Concerns About Conclusions of Self-monitoring of Blood Glucose—Reply

Author Affiliations
  • 1Division of Endocrinology, Department of Medicine, School of Medicine, University of North Carolina at Chapel Hill, Chapel Hill
  • 2Cecil G. Sheps Center for Health Services Research, University of North Carolina at Chapel Hill, Chapel Hill
  • 3Department of Family Medicine, School of Medicine, University of North Carolina at Chapel Hill, Chapel Hill
JAMA Intern Med. 2017;177(12):1874-1875. doi:10.1001/jamainternmed.2017.6152

In Reply We thank Pimazoni-Netto et al for their letter and include our response to their concerns.
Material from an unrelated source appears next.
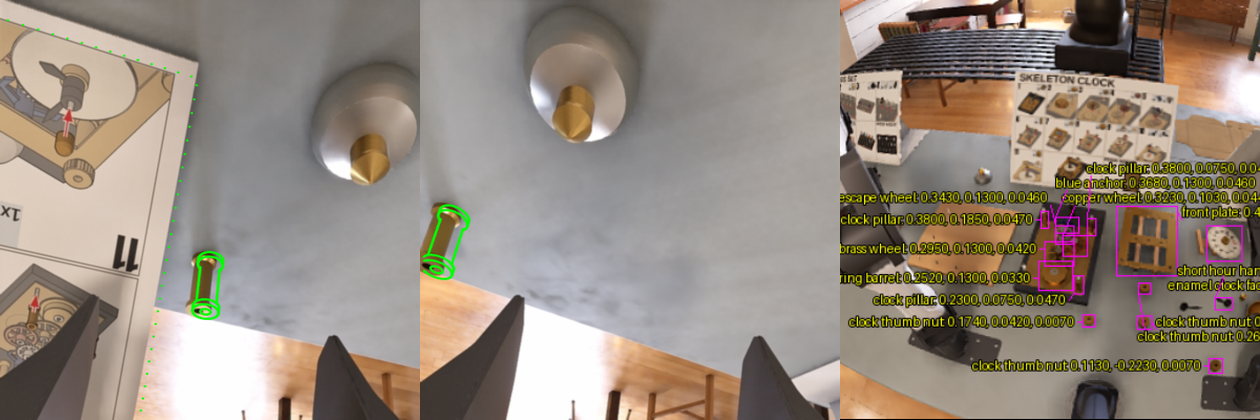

In considering our published results,1 it is of tantamount importance that readers understand the tenets of comparative effectiveness research (CER). Comparative effectiveness research studies are pragmatic in nature, and they are designed to: (1) inform health care decisions and/or policy; (2) evaluate 2 or more interventions that have the potential to represent best practice; and (3) be executed in real-world, clinical settings.2 The MONITOR trial1 was designed as a comparative effectiveness trial. For those steeped in the traditions of efficacy trials, fully embracing the tenets of CER can be challenging.